ただ、今年のチューリップ賞のテンの3F 36.3秒は過去10年で最も遅く、スピードある馬を無理に押さえようとしているのだから、掛かるのも無理はないという見方もできる。「逆に今ここで無理に緩いペースで走ることを覚えさせてはこの馬にとってマイナスになる。」武豊騎手は肌感覚でそのように判断したのではないだろうか。

ちなみに、過去10年におけるチューリップ賞のテンの3Fの平均勝ち時計は35.2秒で例年より1.1秒も遅いペース。
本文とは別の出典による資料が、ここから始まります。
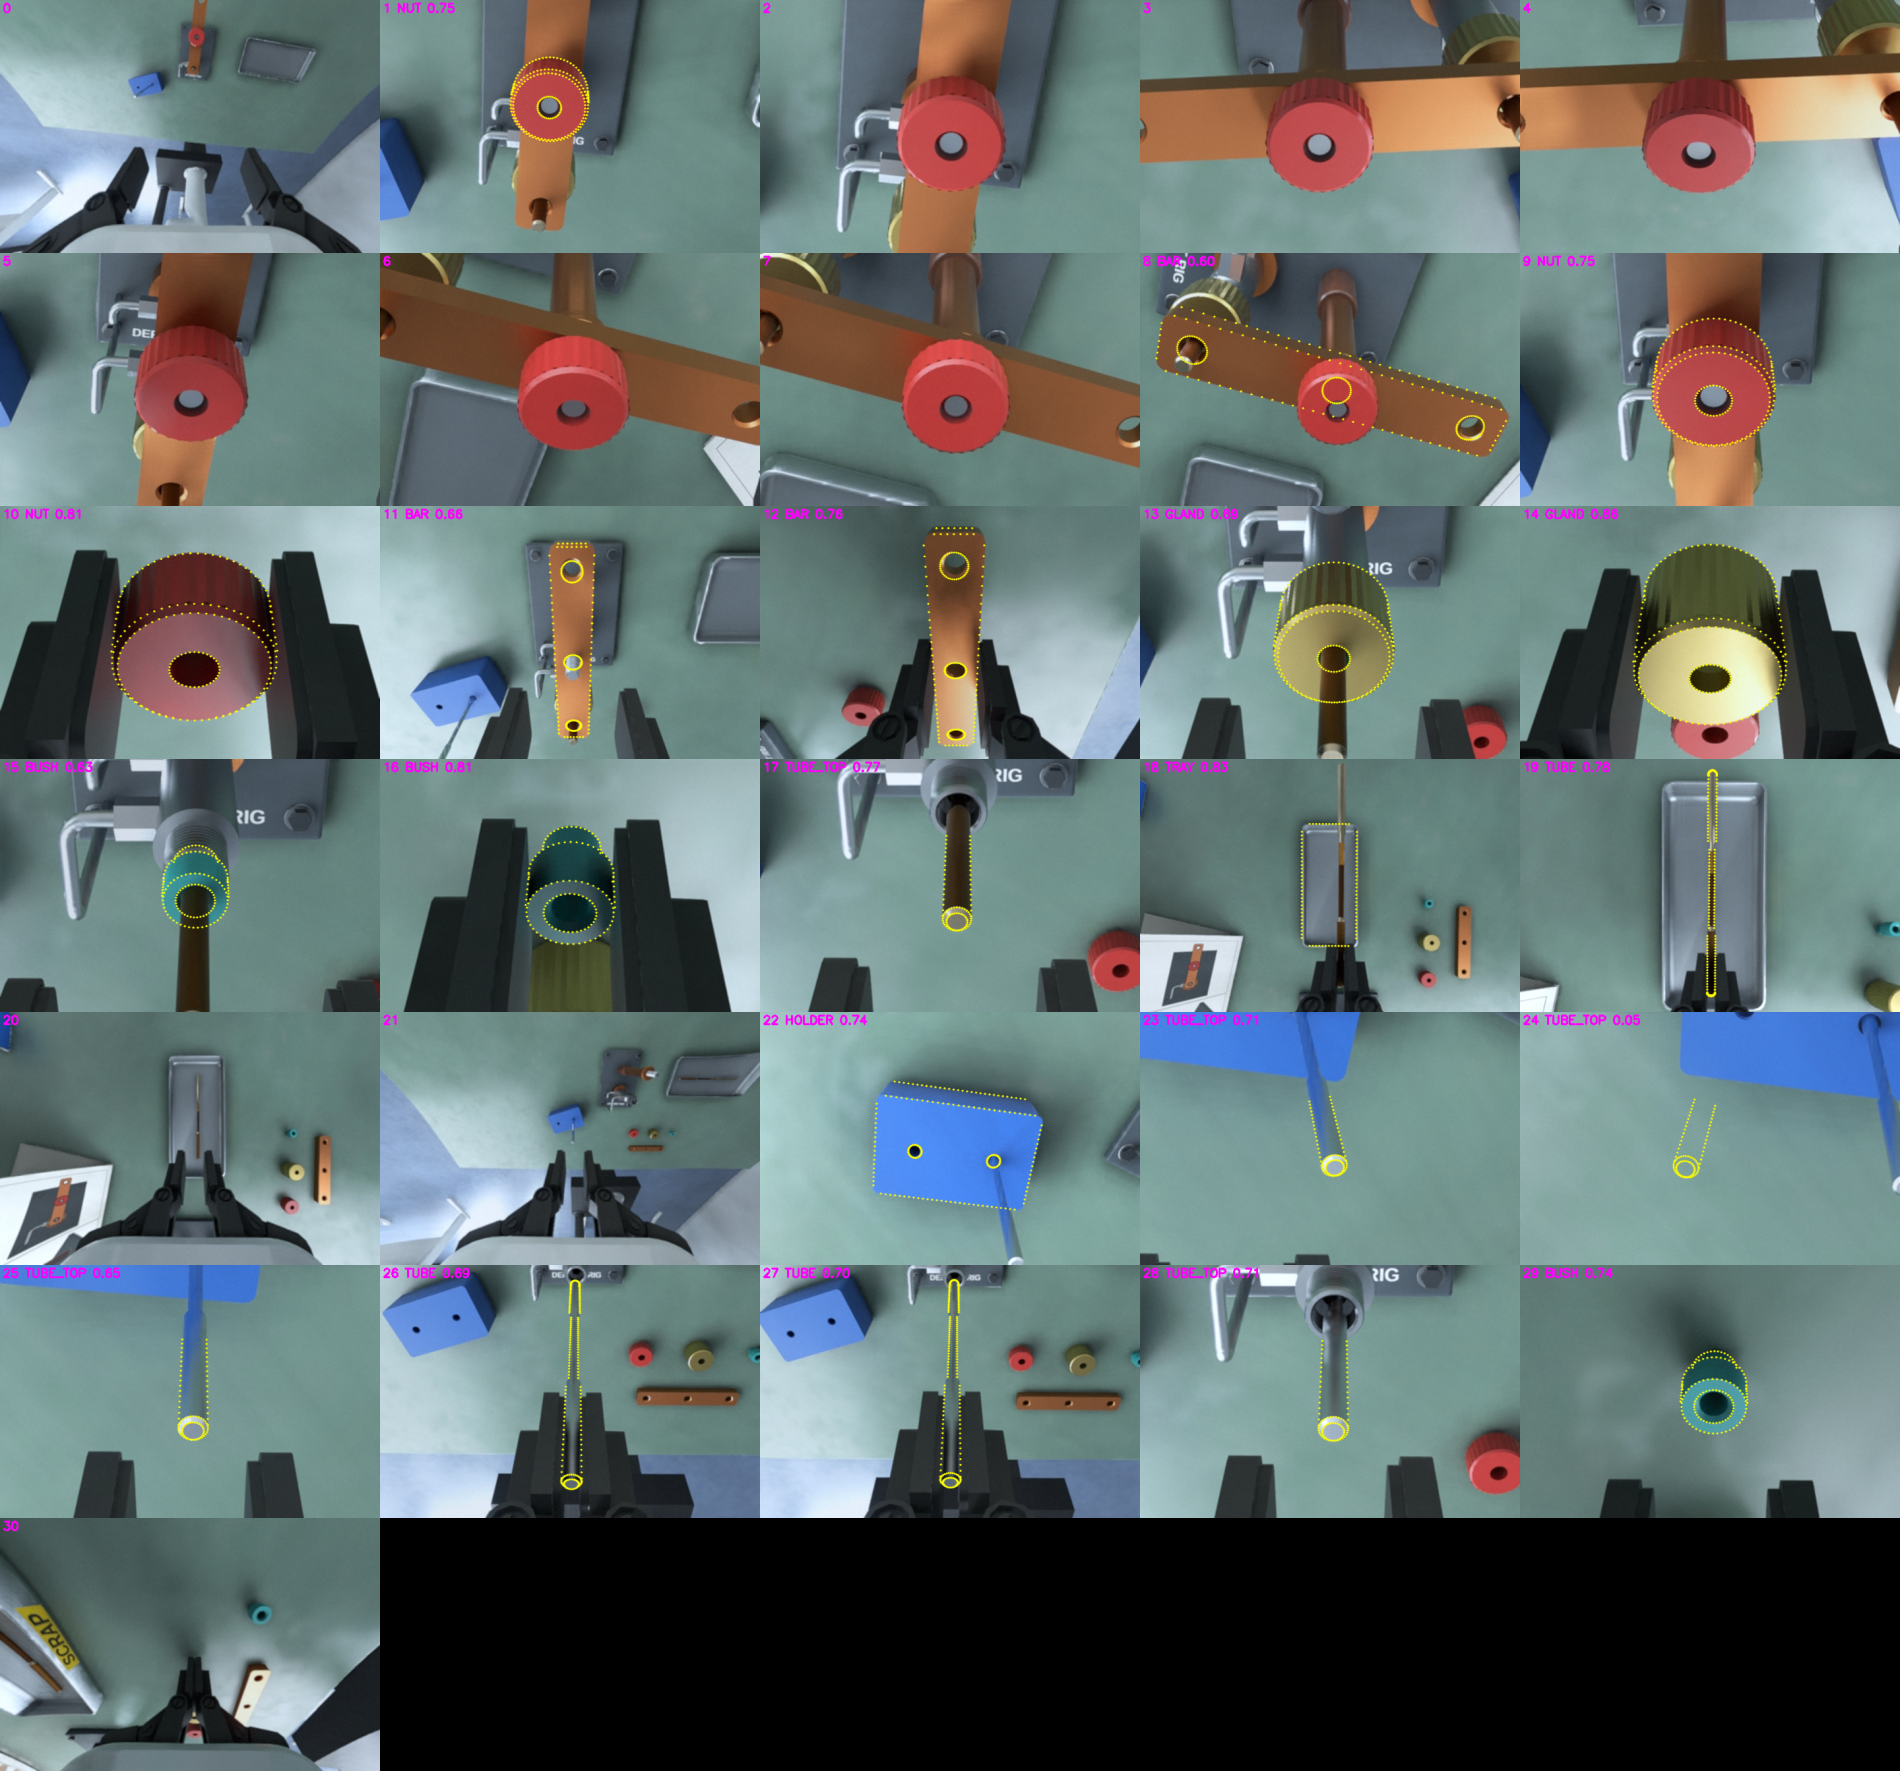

これは重馬場で行われた2015年を含むものであり、その2015年ですら35.9秒。今年のストゥーティが刻んだ序盤刻んだペースがいかに遅かったかがよく分かる。

例年チューリップ賞の結果が桜花賞本番でもリンクするイメージがあるが、これはレースラップがチューリップ賞と桜花賞とで類似するためではないだろうか。これについてはキチンと調べられておらず時間に余裕のある方は調べてみると面白いかも知れない。

本番の桜花賞のことを考えると、今回もっとも本番につながるレースができたのはエリザベスタワー。キチンと序盤我慢することを覚えさせ、最後の直線で伸ばす競馬ができていた。勝負根性にも優れている。ただ、この馬についてもそこまで強さは感じない。

メイケイエールについては気正面の課題の克服がカギ。今回も追い切り動画からその様子をうかがい知ることができた。桜花賞まではまだ1カ月以上ある。1週前追い切り、最終追い切りで彼女がこの課題を克服できているか。その辺りをチェックしたい。

3着ストゥーティは優先出走権を得たものの、現状の能力では本番ではかなり厳しいことが想定される。4着タガノディアーナが桜花賞に出てこれるなら…。このレースを見ていると本番桜花賞で面白そうだなと思ったのはタガノディアーナであった。